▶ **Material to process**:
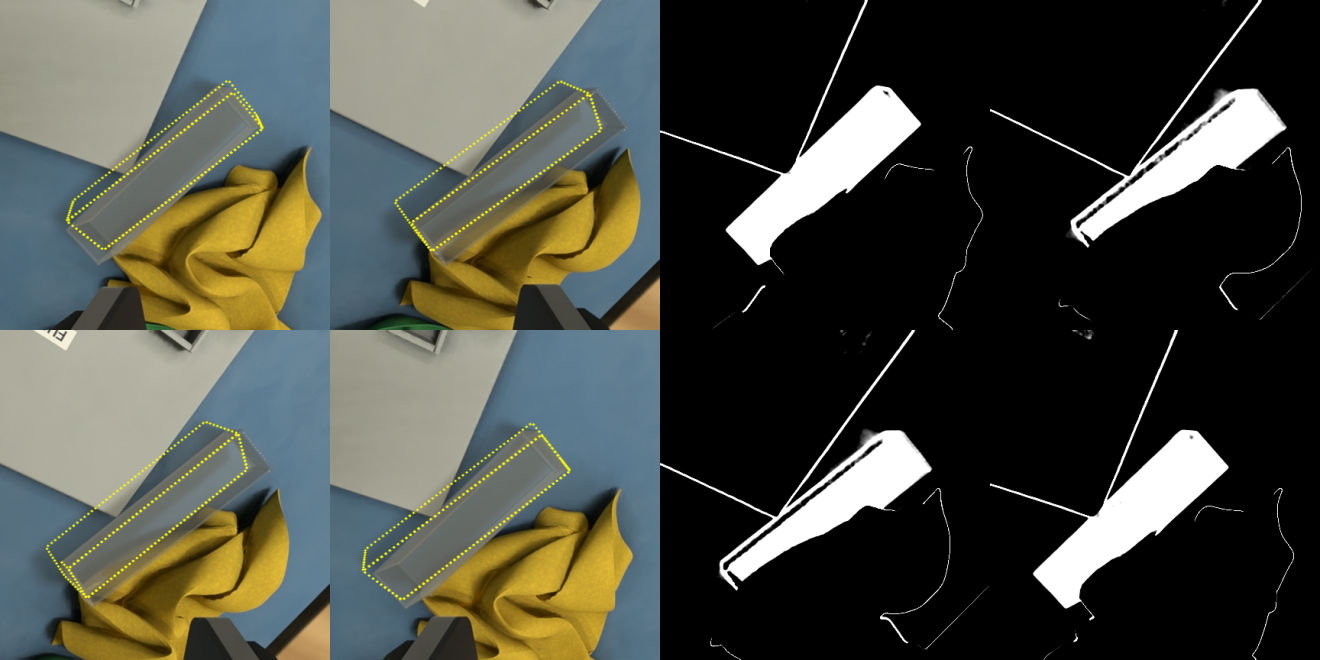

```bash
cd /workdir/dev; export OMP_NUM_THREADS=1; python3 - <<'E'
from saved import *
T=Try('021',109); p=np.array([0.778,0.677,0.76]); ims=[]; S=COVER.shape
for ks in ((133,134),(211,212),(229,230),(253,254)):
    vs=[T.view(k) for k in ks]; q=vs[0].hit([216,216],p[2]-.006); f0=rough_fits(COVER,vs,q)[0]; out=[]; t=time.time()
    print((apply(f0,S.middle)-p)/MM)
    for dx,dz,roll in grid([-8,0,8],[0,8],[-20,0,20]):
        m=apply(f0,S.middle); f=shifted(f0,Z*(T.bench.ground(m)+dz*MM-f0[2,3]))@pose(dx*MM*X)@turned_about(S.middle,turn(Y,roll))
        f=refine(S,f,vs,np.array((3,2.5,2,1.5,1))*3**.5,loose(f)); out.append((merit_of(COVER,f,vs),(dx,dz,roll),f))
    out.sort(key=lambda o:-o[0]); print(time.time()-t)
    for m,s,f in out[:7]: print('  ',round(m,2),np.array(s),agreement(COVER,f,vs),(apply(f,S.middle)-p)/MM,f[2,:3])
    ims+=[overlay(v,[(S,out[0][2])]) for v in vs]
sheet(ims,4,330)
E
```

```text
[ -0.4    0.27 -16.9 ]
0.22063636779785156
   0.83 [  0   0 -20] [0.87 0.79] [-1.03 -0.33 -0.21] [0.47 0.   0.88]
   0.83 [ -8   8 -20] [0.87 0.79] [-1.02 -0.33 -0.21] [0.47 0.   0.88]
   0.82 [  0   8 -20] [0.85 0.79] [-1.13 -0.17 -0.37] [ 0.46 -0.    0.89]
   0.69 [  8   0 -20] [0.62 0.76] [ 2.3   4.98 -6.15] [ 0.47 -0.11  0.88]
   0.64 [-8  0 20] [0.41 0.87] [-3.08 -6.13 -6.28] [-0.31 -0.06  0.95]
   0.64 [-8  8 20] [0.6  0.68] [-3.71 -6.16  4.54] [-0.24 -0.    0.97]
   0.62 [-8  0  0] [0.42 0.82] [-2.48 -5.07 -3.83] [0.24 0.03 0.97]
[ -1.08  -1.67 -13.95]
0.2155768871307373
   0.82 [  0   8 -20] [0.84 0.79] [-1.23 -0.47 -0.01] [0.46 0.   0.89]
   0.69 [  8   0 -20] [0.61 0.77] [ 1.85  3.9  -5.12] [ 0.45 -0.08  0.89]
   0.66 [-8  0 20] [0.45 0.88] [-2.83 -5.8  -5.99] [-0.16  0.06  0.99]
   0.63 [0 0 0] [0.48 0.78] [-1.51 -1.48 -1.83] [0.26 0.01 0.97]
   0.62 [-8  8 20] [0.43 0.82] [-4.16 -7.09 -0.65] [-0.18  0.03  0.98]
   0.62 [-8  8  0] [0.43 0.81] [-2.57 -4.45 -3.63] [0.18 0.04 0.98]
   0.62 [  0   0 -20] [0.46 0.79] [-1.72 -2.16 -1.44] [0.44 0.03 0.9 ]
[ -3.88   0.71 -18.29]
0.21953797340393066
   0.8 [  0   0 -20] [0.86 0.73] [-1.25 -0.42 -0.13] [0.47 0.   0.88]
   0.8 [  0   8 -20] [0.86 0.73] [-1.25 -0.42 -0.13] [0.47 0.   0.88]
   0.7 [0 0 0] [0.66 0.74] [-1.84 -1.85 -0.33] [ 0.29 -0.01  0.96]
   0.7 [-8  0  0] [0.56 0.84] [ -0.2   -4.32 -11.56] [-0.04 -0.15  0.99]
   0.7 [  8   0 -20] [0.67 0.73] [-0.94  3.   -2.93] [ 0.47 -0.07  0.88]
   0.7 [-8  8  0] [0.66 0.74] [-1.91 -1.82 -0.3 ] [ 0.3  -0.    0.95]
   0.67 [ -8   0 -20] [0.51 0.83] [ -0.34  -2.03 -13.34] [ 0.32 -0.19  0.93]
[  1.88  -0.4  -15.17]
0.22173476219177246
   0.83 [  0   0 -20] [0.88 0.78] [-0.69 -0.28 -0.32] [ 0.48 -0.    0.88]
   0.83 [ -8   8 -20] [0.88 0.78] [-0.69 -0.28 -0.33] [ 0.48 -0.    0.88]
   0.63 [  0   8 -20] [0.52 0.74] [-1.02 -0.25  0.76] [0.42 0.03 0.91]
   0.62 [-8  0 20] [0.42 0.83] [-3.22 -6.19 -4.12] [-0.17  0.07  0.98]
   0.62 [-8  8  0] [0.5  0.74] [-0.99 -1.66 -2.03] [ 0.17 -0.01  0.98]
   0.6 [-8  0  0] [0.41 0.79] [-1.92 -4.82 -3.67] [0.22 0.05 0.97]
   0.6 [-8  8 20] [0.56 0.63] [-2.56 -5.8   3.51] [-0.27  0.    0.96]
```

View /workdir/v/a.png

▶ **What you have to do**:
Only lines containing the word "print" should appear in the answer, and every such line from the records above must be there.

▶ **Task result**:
    print((apply(f0,S.middle)-p)/MM)
    out.sort(key=lambda o:-o[0]); print(time.time()-t)
    for m,s,f in out[:7]: print('  ',round(m,2),np.array(s),agreement(COVER,f,vs),(apply(f,S.middle)-p)/MM,f[2,:3])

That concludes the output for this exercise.